Preste atenção no piso e nos seus pneus
Existe algo que todos os ciclistas gostariam de banir da existência (além do vento contra): a dor no traseiro. Para alguns ela aparece após poucos minutos, para outros, após muitos quilômetros. Mas ela aparece e torna a vida do ciclista mais difícil. Já pensou em um sistema de amortecimento que serve para qualquer bike, não acrescenta peso, não custa nada a mais, não exige manutenção complicada e nem rouba energia da pedalada? Pois existe, e são os pneus! É muito comum encontrar gente que enche os pneus ao máximo, possivelmente acreditando no mito de que “quanto mais cheio, melhor”.

Especialmente entre ciclistas de estrada, quando pergunto, a resposta é sempre a mesma: “ah, eu ponho cento e vinte…”. Para quem pesa mais de 80kg e pedala com pneus de 23mm em um asfalto brilhante de tão perfeito e liso, tudo bem. Mas quanta dor no traseiro poderia ser evitada com um cuidado maior com a pressão dos pneus! A indicação na lateral do pneu é o máximo permitido, e não o sugerido. Muitas vezes essa indicação é até superior ao máximo recomendado pelo fabricante do aro. Portanto ela precisa ser relativizada.

  • Para quem pedala em bikes de estrada, o primeiro passo é entender a largura do seu pneu. Quanto mais largo, maior o volume de ar e menor a necessidade de pressão para suspender o peso do conjunto bike + ciclista. Pneus 700*25 são equivalentemente inflados com cerca de 20 PSI a menos que um 700*23. Se for um 700*27, a pressão é ainda menor.

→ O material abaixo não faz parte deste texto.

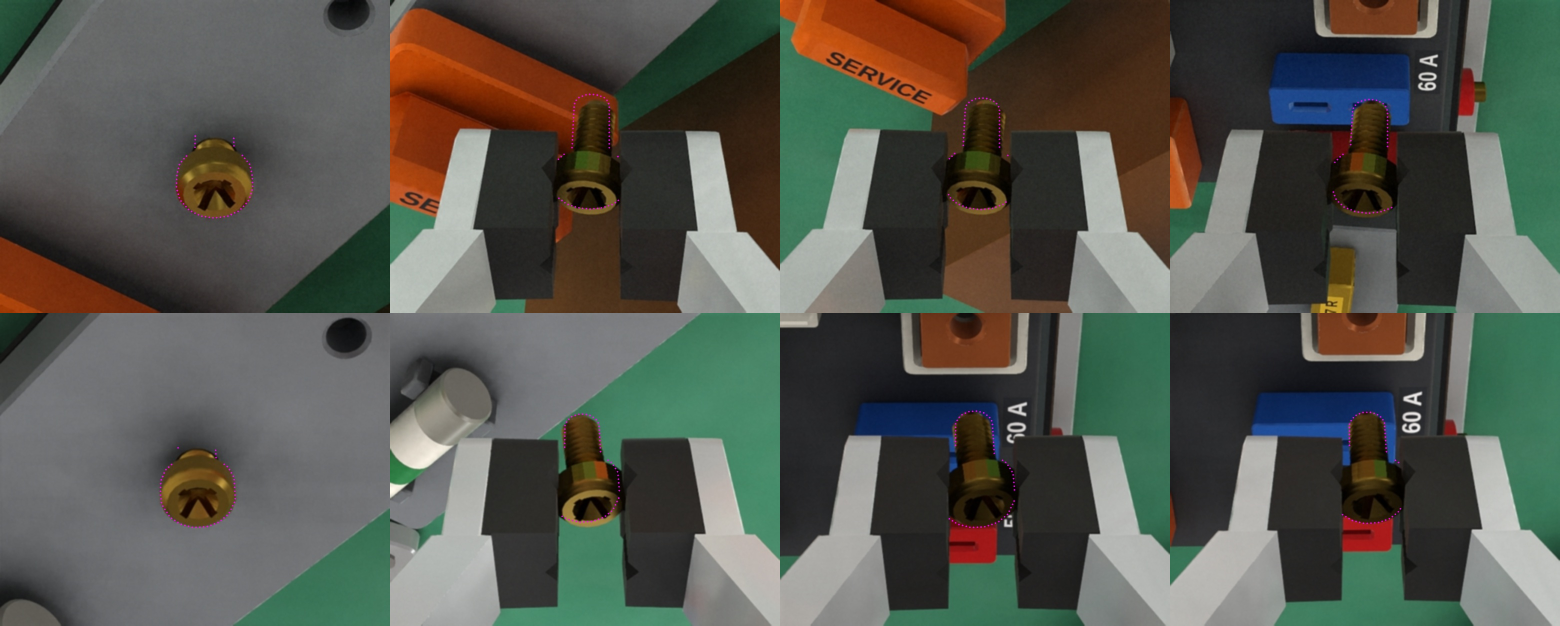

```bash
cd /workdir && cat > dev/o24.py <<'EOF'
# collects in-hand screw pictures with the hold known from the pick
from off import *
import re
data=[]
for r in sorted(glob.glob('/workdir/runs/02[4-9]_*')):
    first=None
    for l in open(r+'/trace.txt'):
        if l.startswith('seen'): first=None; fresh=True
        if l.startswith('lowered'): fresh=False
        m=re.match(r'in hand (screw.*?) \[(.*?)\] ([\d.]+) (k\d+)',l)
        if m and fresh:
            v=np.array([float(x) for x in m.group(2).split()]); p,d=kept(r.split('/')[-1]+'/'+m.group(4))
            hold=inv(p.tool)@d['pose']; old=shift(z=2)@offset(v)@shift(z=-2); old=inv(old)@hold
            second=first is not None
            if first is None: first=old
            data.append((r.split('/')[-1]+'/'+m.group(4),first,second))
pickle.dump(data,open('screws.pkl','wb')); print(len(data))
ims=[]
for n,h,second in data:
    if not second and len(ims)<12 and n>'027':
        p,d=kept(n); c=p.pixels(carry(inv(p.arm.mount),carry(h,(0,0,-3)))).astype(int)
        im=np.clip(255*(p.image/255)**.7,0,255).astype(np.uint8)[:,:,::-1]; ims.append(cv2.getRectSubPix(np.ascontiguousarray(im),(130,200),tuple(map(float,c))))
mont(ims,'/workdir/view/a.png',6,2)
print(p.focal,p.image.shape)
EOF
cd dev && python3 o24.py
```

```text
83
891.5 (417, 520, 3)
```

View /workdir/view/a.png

  • Se o asfalto for ruim, quebradiço ou com textura muito abrasiva, vá experimentando pressões ainda menores. Uma bike mais macia vai ajudar a absorver a vibração e pequenos impactos, e você vai perder menos inércia com esses abalos. Chegará um ponto em que você começará a sentir a bike mole demais e reagindo de maneira estranha, e esse é o sinal de que a pressão foi baixa demais. O segredo é encontrar o ideal para o piso predominante em cada local que você costuma pedalar. Acredite: a maioria dos ciclistas não vai perceber a diferença na resistência à rolagem em um pneu inflado um pouco abaixo do “ótimo”, mas todos vão perceber os benefícios no traseiro após um pedal longo no asfalto ruim. Não seja rígido, experimente!

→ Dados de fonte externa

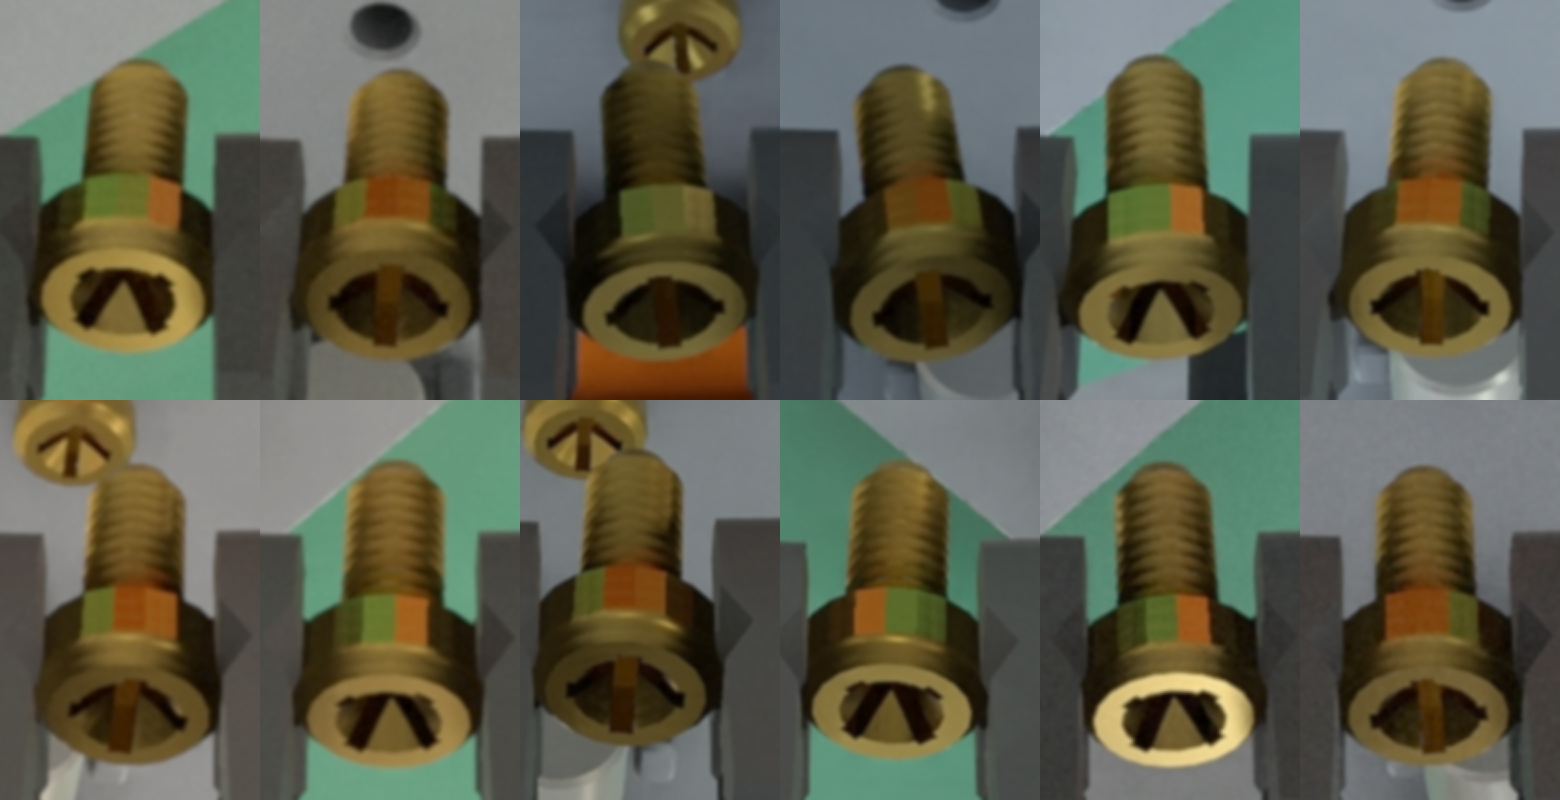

  • Para quem anda fora da estrada, o tema da pressão é ainda mais complicado, mas os mesmos exageros mencionados acima também acontecem. Se você gostaria de usar um pneu menos inflado para perceber conforto mas tem medo de snake bites (furos por impacto), procure desenvolver melhor sua técnica para “flutuar” com mais eficiência e siga as dicas anteriores. Você será um mountain biker melhor, mais dinâmico, mais rápido nas trilhas e ainda terminará o pedal com o corpo menos açoitado pelos impactos.

O calor e o frio podem drenar sua energia
Se você está passando frio ou calor durante o treino, saiba que parte da energia que poderia ir para os pedais é desperdiçada com a regulação térmica. No calor o caso é ainda mais grave, pois com a sudorese excessiva perdemos sais fundamentais no processo da contração muscular, como potássio e cálcio. Sem falar da desidratação e do desconforto geral.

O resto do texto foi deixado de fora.